Bologna, 26 aprile 2017 - Toni sempre più accesi tra Regione e Ordine dei medici. Ieri Sergio Venturi, assessore alla Sanità dell’Emilia Romagna, ha scritto un post incandescente su Facebook. Al centro della contesa le dichiarazioni del presidente Giancarlo Pizza al Tg3 di lunedì sul caso dell’Ordine medici di Treviso che ha radiato un medico per le sue posizioni anti vaccini.

«Oltre a non ritenere allarmante il fatto che l’attuale copertura vaccinale sia scesa sotto il 95%, soglia minima di sicurezza per la collettività stabilita dall’Organizzazione mondiale della sanità – osserva Venturi –, il presidente dell’Ordine dei medici di Bologna giudica ‘controverso’ l’obbligo vaccinale stesso e si dice ‘preoccupato per l’intervento della magistratura’, dopo che il Consiglio di Stato ne ha invece sancito la necessità a tutela della salute pubblica».

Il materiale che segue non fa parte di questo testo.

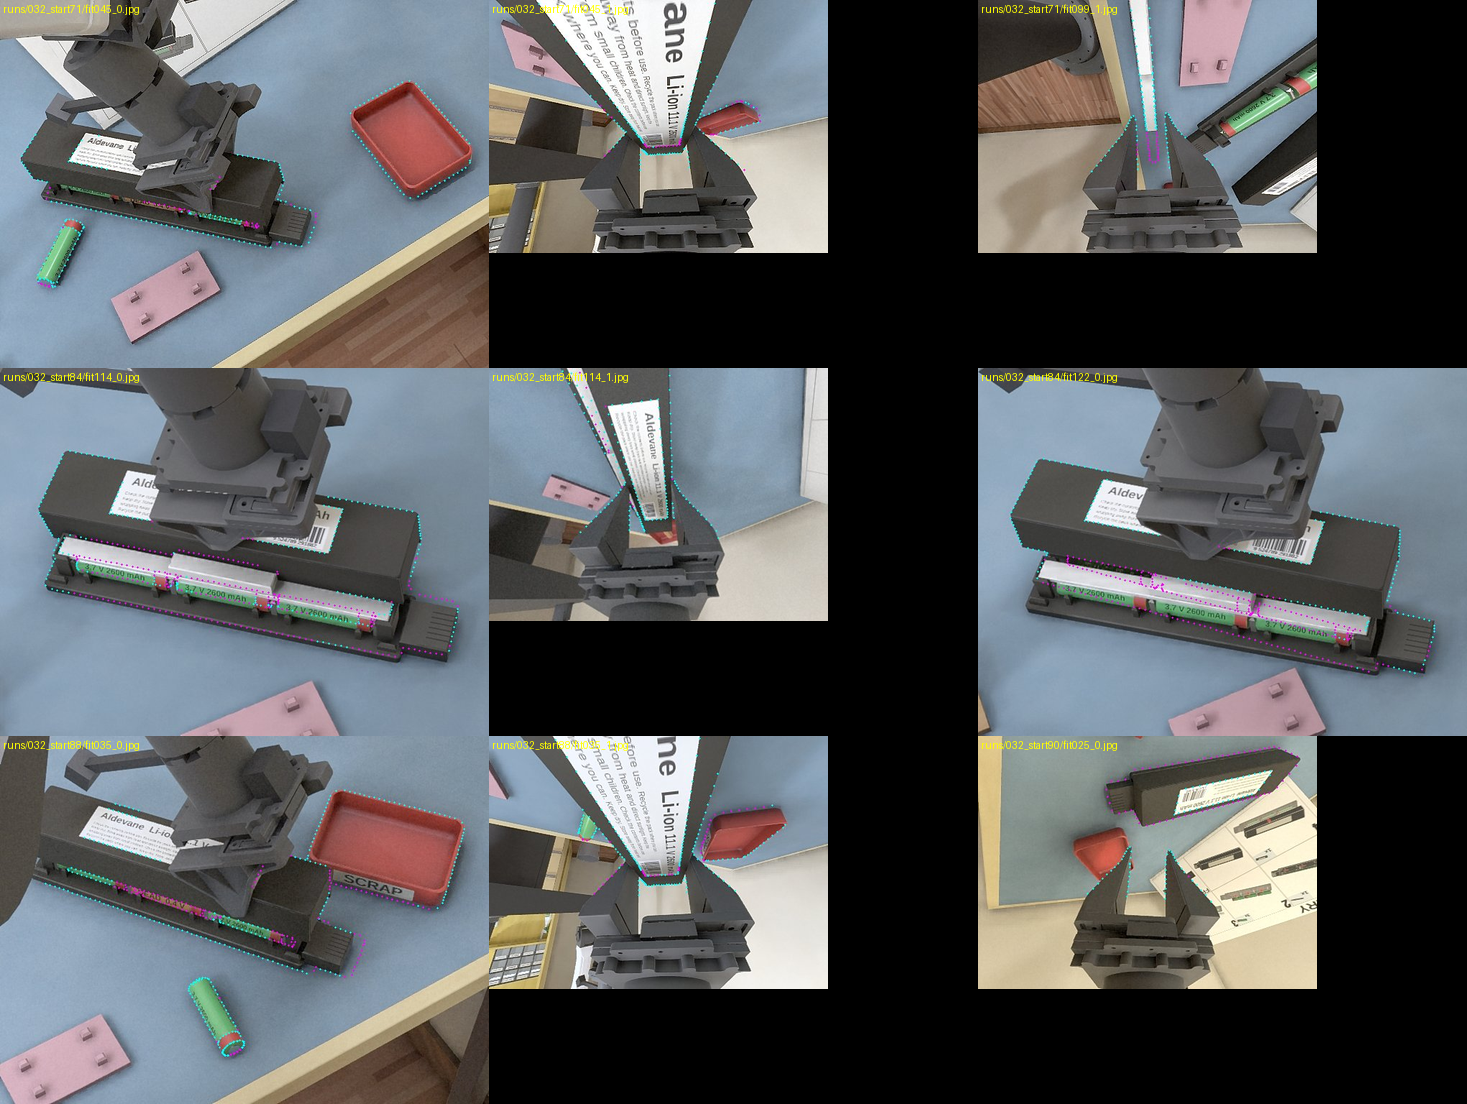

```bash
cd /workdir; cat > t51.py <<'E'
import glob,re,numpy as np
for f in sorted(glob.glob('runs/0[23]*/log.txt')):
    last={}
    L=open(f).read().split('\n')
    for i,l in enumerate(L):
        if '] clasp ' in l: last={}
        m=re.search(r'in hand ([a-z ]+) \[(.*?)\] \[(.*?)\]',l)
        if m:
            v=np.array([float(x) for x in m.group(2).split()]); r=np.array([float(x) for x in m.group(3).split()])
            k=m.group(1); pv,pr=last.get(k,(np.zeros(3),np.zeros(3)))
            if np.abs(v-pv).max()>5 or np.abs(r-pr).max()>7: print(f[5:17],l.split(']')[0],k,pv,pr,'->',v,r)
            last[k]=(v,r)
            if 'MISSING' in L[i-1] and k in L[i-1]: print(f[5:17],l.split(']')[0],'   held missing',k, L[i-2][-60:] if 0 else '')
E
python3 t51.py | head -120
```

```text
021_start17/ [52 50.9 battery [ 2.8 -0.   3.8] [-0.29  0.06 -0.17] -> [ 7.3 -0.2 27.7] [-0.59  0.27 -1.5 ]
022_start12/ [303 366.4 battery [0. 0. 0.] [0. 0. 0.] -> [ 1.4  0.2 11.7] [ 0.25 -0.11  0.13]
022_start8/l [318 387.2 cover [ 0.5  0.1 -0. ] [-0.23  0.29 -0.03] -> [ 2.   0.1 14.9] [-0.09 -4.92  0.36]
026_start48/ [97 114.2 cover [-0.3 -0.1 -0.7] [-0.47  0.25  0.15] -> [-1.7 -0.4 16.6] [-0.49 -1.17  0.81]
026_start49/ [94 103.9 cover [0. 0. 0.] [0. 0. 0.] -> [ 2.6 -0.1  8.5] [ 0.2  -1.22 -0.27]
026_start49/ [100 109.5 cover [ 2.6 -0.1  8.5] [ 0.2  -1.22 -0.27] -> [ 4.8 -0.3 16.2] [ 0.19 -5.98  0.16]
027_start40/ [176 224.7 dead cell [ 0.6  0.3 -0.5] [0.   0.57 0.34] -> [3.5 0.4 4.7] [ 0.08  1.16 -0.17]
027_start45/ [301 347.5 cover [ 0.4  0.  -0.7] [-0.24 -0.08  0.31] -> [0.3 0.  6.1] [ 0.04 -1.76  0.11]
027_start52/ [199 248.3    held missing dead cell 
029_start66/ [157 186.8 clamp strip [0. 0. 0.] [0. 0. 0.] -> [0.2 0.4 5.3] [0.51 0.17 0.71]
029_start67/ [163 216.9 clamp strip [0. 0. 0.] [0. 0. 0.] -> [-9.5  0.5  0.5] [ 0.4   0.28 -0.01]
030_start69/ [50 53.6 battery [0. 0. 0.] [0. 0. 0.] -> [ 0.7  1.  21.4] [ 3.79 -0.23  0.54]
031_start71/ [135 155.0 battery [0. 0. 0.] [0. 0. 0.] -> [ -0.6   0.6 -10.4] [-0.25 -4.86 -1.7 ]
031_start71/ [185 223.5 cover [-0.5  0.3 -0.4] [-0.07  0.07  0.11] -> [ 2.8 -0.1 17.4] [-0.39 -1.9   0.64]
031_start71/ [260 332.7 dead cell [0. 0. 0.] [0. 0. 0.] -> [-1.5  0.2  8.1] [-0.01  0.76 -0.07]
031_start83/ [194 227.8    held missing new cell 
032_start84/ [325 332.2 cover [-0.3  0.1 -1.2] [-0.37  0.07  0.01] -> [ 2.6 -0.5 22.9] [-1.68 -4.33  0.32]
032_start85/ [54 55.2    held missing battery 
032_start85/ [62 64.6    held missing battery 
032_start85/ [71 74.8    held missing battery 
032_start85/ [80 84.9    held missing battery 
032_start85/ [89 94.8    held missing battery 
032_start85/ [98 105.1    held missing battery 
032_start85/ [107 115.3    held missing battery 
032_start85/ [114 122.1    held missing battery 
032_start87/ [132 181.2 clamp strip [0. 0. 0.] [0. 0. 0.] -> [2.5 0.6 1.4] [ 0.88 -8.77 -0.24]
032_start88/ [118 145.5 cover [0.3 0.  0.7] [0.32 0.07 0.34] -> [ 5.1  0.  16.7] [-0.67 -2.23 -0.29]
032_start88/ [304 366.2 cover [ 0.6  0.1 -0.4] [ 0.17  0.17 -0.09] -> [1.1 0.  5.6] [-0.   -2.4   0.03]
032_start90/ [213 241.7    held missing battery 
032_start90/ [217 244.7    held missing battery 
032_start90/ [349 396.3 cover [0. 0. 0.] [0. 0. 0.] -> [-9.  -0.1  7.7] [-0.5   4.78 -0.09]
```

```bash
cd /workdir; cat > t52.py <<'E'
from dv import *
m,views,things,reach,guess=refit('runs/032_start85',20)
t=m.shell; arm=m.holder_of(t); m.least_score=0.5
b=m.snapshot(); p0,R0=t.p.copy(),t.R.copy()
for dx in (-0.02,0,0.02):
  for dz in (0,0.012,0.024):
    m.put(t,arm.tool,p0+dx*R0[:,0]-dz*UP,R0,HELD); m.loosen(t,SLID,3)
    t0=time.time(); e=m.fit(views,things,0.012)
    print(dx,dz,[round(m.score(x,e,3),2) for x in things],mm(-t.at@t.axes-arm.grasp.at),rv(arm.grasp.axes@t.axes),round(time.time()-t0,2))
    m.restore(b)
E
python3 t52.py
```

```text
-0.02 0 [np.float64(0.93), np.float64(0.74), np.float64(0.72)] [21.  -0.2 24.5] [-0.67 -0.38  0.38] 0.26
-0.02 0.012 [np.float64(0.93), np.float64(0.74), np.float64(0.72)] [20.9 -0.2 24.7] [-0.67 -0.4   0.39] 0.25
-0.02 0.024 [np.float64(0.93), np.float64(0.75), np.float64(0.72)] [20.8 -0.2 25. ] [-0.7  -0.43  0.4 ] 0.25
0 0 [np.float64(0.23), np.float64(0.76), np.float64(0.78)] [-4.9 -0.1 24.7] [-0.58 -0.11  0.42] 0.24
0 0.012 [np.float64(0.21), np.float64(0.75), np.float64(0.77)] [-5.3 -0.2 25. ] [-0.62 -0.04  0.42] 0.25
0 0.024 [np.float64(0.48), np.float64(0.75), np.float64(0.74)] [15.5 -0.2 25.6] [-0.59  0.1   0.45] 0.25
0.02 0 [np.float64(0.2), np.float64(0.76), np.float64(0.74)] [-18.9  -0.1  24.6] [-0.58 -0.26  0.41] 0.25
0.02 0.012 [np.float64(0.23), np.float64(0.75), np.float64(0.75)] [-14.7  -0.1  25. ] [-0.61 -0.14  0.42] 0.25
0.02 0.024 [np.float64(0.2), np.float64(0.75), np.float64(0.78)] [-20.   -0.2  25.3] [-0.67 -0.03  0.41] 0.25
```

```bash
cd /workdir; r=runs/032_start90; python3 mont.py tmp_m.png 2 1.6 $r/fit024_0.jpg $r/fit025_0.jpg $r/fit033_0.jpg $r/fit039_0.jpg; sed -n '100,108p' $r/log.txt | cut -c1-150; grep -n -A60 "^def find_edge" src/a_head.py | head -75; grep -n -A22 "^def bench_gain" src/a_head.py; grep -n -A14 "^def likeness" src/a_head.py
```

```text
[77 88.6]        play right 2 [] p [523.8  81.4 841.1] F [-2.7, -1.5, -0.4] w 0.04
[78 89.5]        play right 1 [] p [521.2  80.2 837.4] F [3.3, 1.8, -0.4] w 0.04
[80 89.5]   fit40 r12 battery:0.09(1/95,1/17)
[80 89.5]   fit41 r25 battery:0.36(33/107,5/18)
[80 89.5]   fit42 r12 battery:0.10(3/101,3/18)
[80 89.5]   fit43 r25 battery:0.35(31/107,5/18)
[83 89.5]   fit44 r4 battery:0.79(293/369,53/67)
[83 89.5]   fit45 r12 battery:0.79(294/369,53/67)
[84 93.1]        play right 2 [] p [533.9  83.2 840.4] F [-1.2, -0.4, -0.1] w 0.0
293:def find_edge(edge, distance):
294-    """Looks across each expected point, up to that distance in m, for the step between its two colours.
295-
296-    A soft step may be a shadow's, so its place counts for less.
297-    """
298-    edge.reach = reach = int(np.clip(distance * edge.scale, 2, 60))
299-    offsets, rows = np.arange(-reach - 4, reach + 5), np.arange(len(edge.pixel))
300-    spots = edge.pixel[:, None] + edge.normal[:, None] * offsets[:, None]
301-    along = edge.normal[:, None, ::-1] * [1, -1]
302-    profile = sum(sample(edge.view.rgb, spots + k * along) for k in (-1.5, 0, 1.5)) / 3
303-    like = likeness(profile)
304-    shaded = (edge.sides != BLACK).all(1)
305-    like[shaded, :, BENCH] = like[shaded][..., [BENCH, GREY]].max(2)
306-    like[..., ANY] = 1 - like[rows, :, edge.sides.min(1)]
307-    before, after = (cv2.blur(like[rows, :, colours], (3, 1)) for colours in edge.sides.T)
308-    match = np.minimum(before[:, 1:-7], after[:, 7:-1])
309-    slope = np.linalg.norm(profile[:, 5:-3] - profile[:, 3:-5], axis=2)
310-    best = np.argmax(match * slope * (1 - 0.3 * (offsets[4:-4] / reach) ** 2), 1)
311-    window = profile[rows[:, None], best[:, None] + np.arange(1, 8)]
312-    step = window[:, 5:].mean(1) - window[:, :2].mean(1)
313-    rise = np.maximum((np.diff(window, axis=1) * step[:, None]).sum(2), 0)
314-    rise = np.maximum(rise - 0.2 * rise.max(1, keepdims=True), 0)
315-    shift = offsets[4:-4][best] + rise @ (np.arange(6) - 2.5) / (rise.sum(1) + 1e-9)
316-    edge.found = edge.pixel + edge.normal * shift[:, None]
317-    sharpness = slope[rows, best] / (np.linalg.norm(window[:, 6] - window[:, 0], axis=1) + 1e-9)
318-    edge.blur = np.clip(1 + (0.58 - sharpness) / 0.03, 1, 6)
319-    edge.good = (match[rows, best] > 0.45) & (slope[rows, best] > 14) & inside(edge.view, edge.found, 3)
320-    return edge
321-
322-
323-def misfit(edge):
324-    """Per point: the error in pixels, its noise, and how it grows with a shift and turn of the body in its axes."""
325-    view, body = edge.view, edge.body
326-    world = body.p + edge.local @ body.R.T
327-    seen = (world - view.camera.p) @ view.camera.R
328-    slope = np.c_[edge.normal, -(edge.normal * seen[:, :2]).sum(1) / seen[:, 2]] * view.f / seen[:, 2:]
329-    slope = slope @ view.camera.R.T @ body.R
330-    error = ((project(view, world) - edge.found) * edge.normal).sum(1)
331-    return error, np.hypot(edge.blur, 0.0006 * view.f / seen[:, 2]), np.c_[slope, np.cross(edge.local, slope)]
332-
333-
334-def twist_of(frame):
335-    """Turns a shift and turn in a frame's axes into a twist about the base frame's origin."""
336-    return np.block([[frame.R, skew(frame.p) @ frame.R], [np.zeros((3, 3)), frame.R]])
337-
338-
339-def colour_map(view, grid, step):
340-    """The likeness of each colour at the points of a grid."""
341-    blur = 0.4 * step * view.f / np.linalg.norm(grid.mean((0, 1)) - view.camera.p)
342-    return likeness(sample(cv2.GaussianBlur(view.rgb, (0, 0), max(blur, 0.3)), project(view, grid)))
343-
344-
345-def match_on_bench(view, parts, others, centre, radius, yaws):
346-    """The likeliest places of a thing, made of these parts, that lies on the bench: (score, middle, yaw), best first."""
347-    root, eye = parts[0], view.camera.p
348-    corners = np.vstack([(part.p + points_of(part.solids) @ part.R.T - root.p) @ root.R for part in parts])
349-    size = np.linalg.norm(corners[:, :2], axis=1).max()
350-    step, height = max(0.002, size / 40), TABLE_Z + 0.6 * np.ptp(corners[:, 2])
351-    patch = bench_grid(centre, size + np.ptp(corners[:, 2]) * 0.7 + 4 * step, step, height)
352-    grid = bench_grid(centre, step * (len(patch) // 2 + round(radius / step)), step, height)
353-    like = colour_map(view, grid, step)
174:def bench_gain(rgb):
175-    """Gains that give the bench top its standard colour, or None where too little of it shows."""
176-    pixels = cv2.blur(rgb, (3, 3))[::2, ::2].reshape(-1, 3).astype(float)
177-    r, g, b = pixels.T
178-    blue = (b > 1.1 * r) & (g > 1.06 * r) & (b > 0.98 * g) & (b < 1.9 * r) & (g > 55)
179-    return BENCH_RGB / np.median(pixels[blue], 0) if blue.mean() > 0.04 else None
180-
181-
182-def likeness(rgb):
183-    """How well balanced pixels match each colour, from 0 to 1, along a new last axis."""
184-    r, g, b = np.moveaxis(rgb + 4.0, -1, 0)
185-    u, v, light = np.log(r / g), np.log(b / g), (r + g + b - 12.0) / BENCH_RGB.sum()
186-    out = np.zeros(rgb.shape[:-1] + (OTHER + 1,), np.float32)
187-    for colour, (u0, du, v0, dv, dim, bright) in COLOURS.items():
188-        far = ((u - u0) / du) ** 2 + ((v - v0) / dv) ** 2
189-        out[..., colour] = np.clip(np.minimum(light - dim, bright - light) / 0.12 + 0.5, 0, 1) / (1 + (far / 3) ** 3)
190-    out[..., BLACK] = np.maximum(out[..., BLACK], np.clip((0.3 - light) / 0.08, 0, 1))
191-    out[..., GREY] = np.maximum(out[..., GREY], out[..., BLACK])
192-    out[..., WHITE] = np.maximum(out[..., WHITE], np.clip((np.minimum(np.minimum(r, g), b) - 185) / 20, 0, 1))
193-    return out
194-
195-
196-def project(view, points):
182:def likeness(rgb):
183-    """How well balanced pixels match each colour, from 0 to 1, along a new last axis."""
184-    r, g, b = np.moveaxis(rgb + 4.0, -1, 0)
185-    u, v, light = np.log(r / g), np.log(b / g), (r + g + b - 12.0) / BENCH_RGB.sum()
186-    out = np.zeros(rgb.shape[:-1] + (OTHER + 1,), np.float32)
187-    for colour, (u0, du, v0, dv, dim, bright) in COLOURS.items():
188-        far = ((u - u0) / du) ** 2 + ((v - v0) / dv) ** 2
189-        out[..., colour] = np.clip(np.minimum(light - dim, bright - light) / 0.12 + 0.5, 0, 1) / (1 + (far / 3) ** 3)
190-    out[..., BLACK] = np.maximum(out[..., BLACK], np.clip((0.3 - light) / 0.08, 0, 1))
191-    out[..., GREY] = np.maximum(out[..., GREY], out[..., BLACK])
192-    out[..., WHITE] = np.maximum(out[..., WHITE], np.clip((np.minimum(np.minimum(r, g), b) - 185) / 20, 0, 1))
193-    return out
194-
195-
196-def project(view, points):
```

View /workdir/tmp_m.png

Per l’assessore, Pizza, «dunque, sostiene che è discutibile l’obbligo di vaccinazione, andando contro una sentenza del Consiglio di stato, una legge nazionale mai abolita e una legge regionale, quella dell’Emilia Romagna, che prevede la vaccinazione obbligatoria per iscrivere i bambini agli asili nido pubblici e privati. Provvedimento di cui siamo orgogliosi e col quale abbiamo aperto la strada a livello nazionale». Venturi punta il dito, scrivendo che «ciò è tanto più grave perché viene da chi dovrebbe proteggerci dai medici stregoni e sanzionarli come ha fatto il suo collega di Treviso. E come indica chiaramente la Federazione nazionale degli Ordini medici. Ed è grave perché rappresenta un’istituzione». Infine, la frecciata finale: «Viceversa, lui ha sospeso per sei mesi un direttore sanitario perché applicava le delibere della nostra Regione. Due pesi e due misure? E chi misura l’incoerenza? Soprattutto quando c’è in gioco un tema come la salute delle persone, in particolare quella dei bambini, a partire dai più deboli alle prese con gravi patologie, e quindi più esposti?»

Lo scontro questa volta si è spostato dall’emergenza, tema che ha portato l’Ordine a sanzionare, con sospensioni di diversi mesi, dieci camici bianchi, accusati di aver delegato a personale infermieristico atti medici sulle ambulanze – ai vaccini. E l’ultima sospensione, quella che ricorda Venturi su Facebook, ha colpito Angelo Fioritti, il direttore sanitario dell’Ausl.

Pizza non ti tira indietro e replica: «Sono sorpreso per le dichiarazioni rese dall’assessore Venturi. Non vi è alcuna affermazione che mi possa essere attribuita relativa a posizioni antivaccinali. Sul sito ordinistico è pubblicato un esteso documento che invita alla vaccinazione nel rispetto del piano nazionale vaccinale. I mie tre figli hanno tutti eseguito le vaccinazioni obbligatorie».

Poi il presidente ci tiene a ribadire «l’importanza della valutazione da parte del medico nell’esercitare le sue funzioni professionali prima della esecuzione di ogni vaccinazione: raccolta del consenso informato del genitore e corretta anamnesi oltre che adeguata informazione sui possibili effetti collaterali». Pizza fa anche i conti: «Non mi risulta che il cosiddetto effetto gregge sia venuto meno in questa regione. Come noto, la percentuale che garantisce la copertura è diversa a seconda del virus in questione, variando notevolmente. Per alcuni virus è del 60-80%, per altri del 92-94%, come si può rilevare da pubblicazioni specializzate per la regione europea. Si richiede attenzione e cautela quando in ballo ci sono diritti della persona e quelli della comunità in cui si vive. Educazione sanitaria e informazione adeguate sono i migliori vaccini contro le incomprensioni».